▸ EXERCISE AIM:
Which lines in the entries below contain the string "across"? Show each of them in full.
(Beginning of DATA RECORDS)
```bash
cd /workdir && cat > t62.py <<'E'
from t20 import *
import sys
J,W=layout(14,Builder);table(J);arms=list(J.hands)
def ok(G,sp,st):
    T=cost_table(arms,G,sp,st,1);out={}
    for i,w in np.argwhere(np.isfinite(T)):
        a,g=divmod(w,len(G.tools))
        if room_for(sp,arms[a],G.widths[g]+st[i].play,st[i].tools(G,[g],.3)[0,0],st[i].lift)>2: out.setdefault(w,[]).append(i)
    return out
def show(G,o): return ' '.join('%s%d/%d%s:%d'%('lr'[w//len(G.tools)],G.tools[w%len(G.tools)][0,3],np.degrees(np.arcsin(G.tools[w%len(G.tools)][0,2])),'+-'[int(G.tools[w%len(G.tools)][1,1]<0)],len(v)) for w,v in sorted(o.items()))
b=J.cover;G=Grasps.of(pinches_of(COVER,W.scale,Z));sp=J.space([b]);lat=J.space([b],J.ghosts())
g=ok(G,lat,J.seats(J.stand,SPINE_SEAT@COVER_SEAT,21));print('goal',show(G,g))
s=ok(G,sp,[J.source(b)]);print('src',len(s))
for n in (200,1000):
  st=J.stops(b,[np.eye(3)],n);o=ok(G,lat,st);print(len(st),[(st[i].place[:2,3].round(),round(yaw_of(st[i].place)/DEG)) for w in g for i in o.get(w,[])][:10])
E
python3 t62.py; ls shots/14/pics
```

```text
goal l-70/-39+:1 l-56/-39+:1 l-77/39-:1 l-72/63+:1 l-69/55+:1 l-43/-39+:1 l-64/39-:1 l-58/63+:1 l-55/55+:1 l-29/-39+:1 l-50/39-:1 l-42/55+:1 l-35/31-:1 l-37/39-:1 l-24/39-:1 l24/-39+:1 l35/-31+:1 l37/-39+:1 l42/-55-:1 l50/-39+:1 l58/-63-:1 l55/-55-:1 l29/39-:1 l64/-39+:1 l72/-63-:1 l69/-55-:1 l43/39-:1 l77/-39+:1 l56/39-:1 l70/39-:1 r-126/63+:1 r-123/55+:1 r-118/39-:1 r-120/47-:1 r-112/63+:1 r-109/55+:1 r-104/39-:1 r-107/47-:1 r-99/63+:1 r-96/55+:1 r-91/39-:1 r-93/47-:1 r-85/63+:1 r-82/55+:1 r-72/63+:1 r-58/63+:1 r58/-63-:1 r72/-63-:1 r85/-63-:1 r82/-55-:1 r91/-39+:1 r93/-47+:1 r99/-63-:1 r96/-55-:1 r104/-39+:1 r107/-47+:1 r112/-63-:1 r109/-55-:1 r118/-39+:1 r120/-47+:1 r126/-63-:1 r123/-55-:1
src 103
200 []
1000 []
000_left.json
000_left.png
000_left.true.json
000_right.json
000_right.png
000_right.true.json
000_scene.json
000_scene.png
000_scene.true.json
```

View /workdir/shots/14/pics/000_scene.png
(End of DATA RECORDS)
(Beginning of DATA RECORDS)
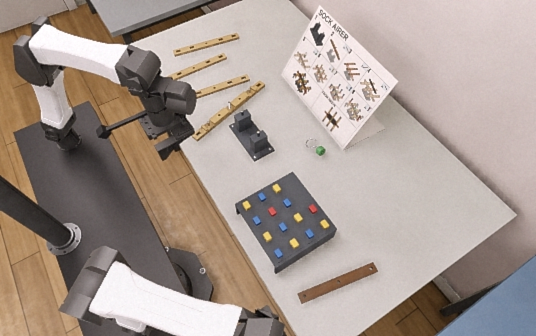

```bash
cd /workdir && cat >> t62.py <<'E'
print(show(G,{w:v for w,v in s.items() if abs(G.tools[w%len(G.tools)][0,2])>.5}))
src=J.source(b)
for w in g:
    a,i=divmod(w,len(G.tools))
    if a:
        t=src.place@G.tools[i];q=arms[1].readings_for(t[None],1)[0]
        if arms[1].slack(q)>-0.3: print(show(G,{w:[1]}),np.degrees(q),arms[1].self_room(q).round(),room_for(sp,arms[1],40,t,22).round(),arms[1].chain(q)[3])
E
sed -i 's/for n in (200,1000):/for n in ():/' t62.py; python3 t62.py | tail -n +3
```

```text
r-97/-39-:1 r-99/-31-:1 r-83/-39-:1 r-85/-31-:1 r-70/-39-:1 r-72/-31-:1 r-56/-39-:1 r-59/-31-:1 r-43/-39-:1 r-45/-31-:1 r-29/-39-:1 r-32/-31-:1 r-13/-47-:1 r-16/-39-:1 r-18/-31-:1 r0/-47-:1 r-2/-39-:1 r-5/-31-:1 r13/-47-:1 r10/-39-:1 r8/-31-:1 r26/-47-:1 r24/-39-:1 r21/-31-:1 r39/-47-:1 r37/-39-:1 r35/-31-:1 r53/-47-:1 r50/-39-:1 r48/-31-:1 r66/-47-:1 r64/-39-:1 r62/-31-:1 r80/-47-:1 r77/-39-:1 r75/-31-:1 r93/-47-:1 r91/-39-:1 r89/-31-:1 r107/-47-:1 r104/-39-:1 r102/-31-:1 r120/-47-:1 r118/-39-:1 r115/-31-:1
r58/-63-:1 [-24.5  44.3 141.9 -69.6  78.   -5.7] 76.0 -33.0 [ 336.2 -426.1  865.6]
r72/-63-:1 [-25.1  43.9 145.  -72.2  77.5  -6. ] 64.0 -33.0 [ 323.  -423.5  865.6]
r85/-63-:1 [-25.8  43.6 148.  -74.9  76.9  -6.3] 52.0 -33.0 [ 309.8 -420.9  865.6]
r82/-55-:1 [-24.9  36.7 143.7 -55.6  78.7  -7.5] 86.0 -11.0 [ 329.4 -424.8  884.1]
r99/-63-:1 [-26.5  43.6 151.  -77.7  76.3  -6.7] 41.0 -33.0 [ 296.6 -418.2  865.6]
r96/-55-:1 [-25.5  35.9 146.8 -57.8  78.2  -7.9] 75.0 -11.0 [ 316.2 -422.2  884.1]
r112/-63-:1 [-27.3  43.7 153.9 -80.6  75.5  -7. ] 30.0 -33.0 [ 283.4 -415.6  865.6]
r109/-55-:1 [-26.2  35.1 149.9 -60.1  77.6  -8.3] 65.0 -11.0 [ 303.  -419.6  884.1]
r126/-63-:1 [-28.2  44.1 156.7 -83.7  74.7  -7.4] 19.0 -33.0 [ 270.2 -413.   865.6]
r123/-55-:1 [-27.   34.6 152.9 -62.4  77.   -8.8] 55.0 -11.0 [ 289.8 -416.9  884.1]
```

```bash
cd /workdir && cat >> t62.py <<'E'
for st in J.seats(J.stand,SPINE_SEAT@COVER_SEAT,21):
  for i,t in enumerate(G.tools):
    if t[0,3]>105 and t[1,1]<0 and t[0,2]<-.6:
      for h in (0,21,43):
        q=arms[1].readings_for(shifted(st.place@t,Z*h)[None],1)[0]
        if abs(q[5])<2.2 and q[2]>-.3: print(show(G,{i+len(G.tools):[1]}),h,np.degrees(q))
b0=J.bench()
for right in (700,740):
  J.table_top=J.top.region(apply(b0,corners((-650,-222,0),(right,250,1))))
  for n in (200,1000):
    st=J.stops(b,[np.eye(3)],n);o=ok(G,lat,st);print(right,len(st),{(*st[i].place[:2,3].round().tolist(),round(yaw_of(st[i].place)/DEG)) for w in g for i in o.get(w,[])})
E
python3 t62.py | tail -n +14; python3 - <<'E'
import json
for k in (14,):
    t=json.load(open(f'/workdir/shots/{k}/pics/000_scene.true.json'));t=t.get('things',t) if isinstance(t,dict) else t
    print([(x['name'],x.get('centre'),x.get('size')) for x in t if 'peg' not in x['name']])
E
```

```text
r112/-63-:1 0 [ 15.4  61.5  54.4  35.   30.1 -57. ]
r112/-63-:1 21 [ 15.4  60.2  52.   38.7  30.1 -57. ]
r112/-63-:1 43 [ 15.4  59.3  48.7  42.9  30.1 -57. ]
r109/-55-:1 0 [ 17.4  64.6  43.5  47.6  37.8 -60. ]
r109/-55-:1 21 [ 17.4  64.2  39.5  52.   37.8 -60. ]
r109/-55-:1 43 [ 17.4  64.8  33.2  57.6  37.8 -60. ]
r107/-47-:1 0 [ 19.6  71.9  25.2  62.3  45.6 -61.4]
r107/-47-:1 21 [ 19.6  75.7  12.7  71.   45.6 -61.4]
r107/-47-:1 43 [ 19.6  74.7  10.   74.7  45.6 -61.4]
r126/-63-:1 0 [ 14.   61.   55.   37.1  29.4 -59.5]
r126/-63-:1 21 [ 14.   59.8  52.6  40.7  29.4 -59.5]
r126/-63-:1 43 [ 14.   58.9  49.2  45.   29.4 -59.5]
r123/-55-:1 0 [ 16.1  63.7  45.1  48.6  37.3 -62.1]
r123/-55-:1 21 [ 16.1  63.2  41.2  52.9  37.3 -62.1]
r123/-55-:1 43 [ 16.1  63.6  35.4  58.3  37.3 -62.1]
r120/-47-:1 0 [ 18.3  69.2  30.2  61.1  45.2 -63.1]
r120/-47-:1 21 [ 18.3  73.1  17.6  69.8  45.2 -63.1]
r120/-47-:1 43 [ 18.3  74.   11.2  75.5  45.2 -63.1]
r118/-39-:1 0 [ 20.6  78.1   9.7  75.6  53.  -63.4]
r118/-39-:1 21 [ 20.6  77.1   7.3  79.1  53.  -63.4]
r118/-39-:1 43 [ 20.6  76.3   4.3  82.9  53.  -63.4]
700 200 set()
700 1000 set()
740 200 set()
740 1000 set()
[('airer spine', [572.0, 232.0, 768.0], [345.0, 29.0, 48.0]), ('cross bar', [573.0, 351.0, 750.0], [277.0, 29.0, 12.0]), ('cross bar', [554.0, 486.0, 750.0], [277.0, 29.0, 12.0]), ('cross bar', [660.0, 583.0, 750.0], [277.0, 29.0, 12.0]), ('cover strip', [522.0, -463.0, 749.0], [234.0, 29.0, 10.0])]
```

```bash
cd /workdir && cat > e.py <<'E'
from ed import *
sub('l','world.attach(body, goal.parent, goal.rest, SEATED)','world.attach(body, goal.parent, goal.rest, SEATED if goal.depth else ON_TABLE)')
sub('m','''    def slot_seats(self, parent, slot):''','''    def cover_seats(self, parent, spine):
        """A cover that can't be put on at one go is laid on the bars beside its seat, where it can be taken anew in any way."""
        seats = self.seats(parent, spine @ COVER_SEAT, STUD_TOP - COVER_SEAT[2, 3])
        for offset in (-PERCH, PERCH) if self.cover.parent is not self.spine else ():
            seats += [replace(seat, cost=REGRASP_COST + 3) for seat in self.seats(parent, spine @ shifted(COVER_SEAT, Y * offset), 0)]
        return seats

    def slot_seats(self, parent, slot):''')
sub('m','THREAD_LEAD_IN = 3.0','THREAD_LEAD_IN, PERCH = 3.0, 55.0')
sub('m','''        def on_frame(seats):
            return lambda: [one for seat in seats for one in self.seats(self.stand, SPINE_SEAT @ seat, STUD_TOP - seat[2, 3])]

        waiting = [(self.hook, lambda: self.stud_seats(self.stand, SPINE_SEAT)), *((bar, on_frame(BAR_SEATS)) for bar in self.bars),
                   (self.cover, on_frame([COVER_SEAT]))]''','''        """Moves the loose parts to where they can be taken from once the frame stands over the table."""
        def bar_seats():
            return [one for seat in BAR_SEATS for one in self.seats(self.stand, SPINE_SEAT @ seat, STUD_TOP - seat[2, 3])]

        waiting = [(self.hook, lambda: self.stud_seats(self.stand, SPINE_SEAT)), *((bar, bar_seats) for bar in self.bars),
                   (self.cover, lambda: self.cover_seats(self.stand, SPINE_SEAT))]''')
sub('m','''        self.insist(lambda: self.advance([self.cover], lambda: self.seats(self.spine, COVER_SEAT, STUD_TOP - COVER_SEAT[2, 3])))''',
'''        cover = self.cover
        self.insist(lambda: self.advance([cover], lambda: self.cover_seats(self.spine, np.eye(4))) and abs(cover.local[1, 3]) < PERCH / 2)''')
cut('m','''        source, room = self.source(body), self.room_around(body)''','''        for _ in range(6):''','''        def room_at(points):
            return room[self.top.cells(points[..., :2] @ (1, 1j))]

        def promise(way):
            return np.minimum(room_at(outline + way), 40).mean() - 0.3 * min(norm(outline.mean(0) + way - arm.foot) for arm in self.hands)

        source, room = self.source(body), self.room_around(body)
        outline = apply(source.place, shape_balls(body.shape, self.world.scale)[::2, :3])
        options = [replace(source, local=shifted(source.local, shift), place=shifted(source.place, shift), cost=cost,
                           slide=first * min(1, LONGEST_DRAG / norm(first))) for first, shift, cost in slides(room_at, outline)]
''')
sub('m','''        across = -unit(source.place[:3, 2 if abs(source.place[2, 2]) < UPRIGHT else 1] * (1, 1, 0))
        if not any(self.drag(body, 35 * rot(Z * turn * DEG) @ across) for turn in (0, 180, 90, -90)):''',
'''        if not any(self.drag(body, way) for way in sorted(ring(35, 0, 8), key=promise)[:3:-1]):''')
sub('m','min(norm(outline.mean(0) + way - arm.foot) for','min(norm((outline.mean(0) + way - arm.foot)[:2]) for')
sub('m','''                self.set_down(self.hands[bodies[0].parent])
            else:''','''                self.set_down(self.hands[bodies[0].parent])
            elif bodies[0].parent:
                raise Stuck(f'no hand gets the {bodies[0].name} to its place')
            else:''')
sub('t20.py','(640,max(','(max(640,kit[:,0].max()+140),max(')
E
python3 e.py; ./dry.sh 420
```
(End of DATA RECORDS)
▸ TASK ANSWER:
sub('m','''        across = -unit(source.place[:3, 2 if abs(source.place[2, 2]) < UPRIGHT else 1] * (1, 1, 0))
        if not any(self.drag(body, 35 * rot(Z * turn * DEG) @ across) for turn in (0, 180, 90, -90)):''',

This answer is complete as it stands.